Special Issue Information

Dear Colleagues,

Oxidative stress is one of the major causes of neuronal death in a variety of neurodegenerative diseases. Its contribution to neuropsychiatric disorders has been suggested as well. As the world’s population is getting older, neurodegenerative diseases, such as Alzheimer´s and Parkinson´s disease, represent a growing medical, economic, and social issue. Although considerable progress has been made towards understanding the pathological mechanisms that underlie development and progression of these diseases at the molecular and cellular levels, this knowledge has not yet been successfully translated into the clinics.

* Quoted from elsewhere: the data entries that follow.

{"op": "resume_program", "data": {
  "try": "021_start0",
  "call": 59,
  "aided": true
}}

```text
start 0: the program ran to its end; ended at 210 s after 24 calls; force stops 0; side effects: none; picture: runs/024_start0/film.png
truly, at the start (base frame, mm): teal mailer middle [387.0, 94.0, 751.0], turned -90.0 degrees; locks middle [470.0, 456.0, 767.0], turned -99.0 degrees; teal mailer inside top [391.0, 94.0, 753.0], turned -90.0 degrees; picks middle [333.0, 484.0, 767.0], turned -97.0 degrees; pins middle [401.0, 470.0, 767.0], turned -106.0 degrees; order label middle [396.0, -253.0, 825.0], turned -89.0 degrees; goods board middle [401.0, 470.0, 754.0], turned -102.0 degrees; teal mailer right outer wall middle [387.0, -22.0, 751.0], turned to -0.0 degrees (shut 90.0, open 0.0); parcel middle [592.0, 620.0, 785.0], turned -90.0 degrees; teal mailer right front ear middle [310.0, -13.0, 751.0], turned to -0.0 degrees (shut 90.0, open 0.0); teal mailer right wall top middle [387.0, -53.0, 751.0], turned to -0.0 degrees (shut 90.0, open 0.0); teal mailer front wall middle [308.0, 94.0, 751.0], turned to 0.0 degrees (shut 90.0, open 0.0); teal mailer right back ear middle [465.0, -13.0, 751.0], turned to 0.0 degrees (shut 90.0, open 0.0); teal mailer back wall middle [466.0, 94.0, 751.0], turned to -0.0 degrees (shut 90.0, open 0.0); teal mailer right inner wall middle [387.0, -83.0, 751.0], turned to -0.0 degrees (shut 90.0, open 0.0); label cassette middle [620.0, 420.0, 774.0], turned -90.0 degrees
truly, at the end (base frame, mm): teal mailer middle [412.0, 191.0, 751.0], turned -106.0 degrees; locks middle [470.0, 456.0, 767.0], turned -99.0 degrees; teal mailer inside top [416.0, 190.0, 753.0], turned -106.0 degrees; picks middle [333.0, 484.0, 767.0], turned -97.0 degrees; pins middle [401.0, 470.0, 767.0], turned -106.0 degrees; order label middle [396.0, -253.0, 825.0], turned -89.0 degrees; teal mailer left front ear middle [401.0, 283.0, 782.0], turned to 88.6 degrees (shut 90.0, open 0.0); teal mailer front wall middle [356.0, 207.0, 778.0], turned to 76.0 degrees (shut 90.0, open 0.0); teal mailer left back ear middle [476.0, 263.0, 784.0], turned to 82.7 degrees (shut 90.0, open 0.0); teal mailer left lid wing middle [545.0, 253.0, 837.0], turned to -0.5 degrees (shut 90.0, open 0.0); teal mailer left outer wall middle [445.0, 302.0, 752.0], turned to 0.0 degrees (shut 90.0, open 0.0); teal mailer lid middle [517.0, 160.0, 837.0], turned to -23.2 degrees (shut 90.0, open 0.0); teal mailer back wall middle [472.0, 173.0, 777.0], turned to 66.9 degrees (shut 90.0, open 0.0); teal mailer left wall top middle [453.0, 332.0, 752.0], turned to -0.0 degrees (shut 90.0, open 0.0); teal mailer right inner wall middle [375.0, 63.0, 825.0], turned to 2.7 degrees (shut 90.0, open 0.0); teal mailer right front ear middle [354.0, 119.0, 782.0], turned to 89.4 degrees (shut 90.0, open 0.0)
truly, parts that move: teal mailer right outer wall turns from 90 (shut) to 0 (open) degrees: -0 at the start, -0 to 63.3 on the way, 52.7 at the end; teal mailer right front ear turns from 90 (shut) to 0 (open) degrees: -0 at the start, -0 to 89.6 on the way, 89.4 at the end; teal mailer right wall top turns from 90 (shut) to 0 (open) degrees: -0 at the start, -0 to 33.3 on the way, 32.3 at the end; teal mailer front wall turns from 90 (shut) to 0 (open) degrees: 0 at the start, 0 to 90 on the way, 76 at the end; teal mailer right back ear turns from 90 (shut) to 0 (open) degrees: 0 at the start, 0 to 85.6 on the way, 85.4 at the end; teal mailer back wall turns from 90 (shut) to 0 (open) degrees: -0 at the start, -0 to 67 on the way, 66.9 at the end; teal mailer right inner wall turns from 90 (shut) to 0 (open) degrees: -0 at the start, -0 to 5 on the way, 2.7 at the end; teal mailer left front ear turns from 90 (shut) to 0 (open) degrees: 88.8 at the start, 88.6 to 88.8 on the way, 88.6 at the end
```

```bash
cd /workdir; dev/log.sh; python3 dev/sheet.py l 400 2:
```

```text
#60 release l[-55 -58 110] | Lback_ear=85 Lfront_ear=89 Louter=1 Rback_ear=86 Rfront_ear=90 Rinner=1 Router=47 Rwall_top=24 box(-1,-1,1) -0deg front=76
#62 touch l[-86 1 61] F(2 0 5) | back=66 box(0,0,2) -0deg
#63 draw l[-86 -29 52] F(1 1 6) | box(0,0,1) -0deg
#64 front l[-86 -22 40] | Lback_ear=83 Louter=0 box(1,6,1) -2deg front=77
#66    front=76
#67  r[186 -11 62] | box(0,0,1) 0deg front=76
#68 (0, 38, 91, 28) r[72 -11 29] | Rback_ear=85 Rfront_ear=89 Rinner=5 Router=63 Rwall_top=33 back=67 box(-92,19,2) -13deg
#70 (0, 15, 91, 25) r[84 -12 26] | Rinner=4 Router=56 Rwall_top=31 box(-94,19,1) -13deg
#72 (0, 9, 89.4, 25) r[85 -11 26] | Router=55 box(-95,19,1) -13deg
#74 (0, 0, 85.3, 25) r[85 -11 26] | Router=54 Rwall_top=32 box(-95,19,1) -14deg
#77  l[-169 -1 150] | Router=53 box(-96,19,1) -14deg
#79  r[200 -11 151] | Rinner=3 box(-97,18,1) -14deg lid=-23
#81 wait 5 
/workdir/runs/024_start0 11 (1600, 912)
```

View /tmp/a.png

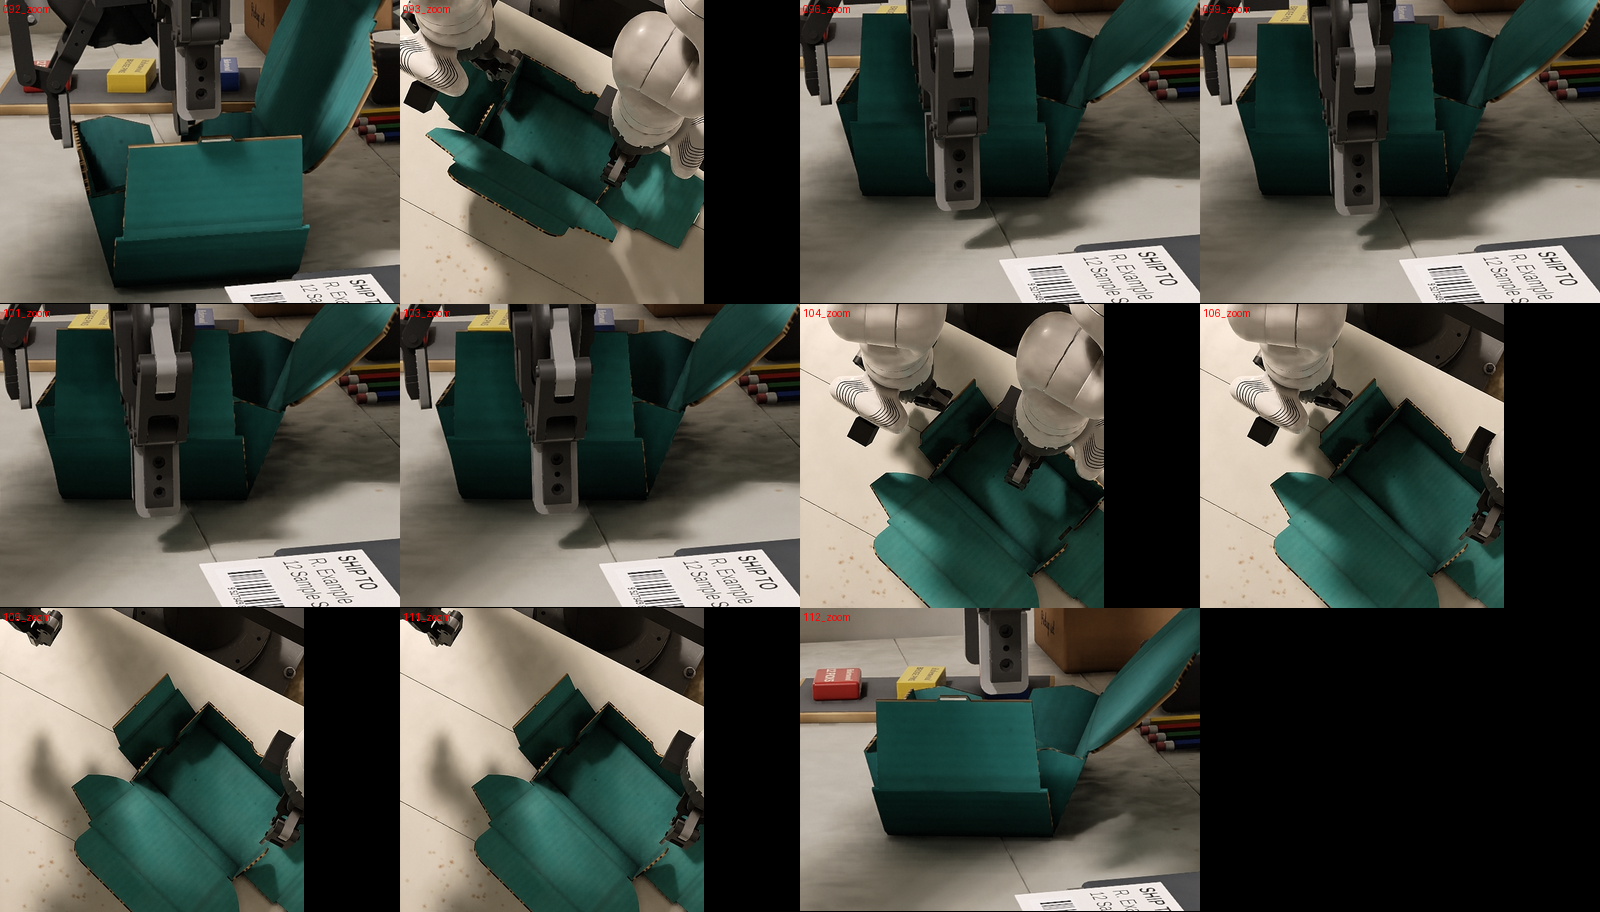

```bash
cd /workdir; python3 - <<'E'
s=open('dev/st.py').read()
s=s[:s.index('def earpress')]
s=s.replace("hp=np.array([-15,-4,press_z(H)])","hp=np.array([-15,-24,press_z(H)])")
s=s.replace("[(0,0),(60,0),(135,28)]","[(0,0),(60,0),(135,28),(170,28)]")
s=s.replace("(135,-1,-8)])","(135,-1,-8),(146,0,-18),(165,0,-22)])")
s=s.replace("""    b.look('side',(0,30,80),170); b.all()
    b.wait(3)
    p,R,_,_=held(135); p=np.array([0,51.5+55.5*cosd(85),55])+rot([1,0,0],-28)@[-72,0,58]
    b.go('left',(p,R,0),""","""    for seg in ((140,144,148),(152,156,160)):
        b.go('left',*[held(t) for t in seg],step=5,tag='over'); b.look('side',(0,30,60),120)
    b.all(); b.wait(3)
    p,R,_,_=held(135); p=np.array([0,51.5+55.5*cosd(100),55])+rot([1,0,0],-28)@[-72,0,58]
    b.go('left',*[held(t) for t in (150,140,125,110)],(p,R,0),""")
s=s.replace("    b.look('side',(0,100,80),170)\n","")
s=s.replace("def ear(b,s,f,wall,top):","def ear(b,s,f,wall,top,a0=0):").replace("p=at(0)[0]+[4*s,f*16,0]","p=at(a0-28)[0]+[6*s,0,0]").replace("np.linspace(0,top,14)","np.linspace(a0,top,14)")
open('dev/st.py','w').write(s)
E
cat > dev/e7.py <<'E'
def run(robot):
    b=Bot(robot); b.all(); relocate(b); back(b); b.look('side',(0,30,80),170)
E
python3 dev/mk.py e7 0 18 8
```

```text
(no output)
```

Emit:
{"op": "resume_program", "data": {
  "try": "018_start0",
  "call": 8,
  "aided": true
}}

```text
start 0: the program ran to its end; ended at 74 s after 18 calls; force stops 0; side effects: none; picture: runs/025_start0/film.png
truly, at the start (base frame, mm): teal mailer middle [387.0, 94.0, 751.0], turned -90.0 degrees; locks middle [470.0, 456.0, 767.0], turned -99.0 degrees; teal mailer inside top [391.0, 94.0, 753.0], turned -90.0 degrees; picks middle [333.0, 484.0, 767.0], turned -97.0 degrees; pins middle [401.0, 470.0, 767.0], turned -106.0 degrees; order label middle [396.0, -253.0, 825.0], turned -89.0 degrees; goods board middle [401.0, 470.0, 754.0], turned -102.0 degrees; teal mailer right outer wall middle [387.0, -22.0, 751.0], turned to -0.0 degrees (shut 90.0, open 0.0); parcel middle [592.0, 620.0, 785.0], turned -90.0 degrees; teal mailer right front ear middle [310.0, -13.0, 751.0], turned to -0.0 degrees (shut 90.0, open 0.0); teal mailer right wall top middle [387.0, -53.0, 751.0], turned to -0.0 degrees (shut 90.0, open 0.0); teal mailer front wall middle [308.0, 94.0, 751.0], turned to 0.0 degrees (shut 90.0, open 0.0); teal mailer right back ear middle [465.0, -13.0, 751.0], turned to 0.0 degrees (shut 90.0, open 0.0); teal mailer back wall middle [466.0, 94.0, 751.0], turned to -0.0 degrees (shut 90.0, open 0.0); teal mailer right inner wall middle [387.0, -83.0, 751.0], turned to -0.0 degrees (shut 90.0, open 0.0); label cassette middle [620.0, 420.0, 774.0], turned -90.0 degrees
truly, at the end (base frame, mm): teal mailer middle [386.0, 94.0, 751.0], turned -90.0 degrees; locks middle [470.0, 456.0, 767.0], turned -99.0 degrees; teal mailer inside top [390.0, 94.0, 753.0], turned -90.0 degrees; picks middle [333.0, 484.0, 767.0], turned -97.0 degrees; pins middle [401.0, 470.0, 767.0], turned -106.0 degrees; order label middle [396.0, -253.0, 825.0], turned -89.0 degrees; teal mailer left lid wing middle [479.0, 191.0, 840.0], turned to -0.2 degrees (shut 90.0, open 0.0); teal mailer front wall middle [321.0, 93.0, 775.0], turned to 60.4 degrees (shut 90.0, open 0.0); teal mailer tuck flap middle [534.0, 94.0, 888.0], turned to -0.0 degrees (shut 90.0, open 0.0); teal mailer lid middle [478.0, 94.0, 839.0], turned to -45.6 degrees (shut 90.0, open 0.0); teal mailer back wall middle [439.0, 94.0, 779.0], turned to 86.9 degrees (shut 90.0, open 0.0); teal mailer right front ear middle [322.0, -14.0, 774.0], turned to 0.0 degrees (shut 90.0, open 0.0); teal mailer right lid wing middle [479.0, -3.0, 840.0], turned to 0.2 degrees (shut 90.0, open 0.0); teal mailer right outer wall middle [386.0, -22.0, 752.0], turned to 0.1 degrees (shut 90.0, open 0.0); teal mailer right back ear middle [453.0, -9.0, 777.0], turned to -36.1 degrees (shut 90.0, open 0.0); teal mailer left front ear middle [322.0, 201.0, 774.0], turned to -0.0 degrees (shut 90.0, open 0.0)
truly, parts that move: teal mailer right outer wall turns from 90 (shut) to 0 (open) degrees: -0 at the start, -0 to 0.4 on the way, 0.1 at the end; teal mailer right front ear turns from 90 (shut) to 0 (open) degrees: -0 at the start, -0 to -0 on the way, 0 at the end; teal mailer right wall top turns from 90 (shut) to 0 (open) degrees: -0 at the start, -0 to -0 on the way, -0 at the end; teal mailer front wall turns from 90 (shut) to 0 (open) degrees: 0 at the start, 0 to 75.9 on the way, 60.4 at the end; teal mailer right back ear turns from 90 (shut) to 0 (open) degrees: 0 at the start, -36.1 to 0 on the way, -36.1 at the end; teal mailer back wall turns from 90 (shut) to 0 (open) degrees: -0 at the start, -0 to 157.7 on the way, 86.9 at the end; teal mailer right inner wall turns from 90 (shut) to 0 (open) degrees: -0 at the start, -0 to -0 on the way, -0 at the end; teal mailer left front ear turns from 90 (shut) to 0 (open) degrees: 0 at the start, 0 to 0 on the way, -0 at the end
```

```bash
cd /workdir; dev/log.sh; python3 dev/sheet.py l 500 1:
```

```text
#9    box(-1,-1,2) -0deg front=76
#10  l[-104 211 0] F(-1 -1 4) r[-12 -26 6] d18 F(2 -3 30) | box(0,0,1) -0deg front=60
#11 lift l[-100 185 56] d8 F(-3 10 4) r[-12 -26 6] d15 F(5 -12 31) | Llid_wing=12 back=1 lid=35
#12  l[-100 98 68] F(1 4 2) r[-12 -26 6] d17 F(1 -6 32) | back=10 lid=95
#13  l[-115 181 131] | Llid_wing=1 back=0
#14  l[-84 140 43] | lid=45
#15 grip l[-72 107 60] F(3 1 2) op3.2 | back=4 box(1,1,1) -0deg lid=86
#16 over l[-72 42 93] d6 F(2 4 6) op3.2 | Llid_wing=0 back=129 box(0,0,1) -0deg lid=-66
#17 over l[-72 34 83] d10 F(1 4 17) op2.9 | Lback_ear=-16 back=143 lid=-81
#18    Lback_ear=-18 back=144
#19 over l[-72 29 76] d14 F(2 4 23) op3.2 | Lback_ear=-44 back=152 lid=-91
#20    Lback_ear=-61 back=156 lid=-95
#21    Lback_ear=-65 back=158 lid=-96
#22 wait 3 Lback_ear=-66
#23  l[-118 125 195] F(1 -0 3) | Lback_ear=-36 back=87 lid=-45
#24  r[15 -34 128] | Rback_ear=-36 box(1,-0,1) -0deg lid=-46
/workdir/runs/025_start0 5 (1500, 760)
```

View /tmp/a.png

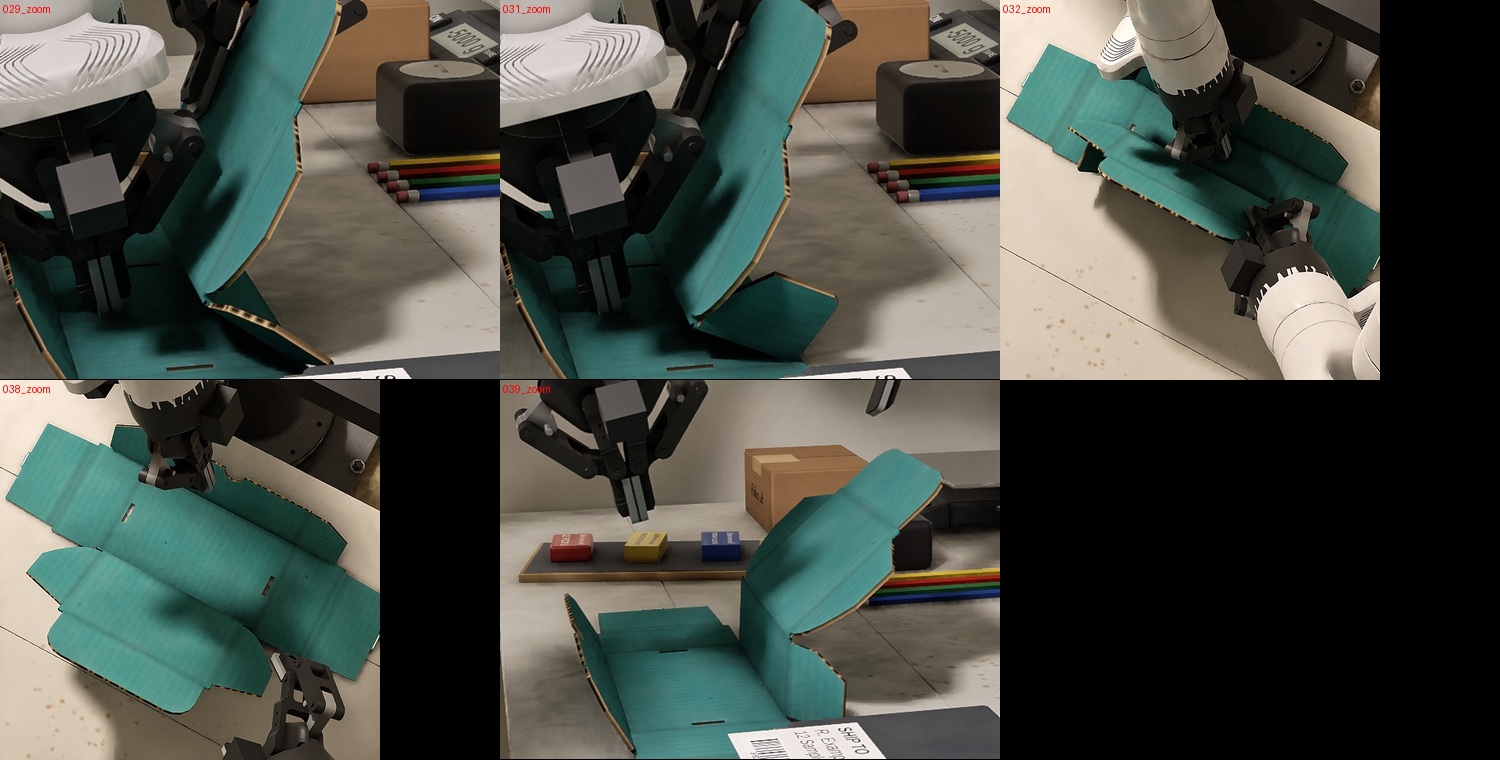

Oxidative stress occurs when increased accumulation of reactive oxygen species (ROS) overwhelms the brain’s intrinsic capacity of oxidative defence, leading to detrimental effects on neuronal functioning and viability. Many pieces of evidence indicate that deregulation of metal homeostasis, accompanied with enhanced production of free radicals and increased oxidative stress, could be directly involved in the onset and progression of neurodegenerative diseases. On the other hand, natural products have potential to re-establish redox homeostasis and reduce or prevent metal-induced oxidative damage. They may act as antioxidants, metal chelators and modulators of intracellular signalling. Hence, bioactive natural molecules represent a promising multi-target drug option, particularly at the early stages of neurodegenerative processes.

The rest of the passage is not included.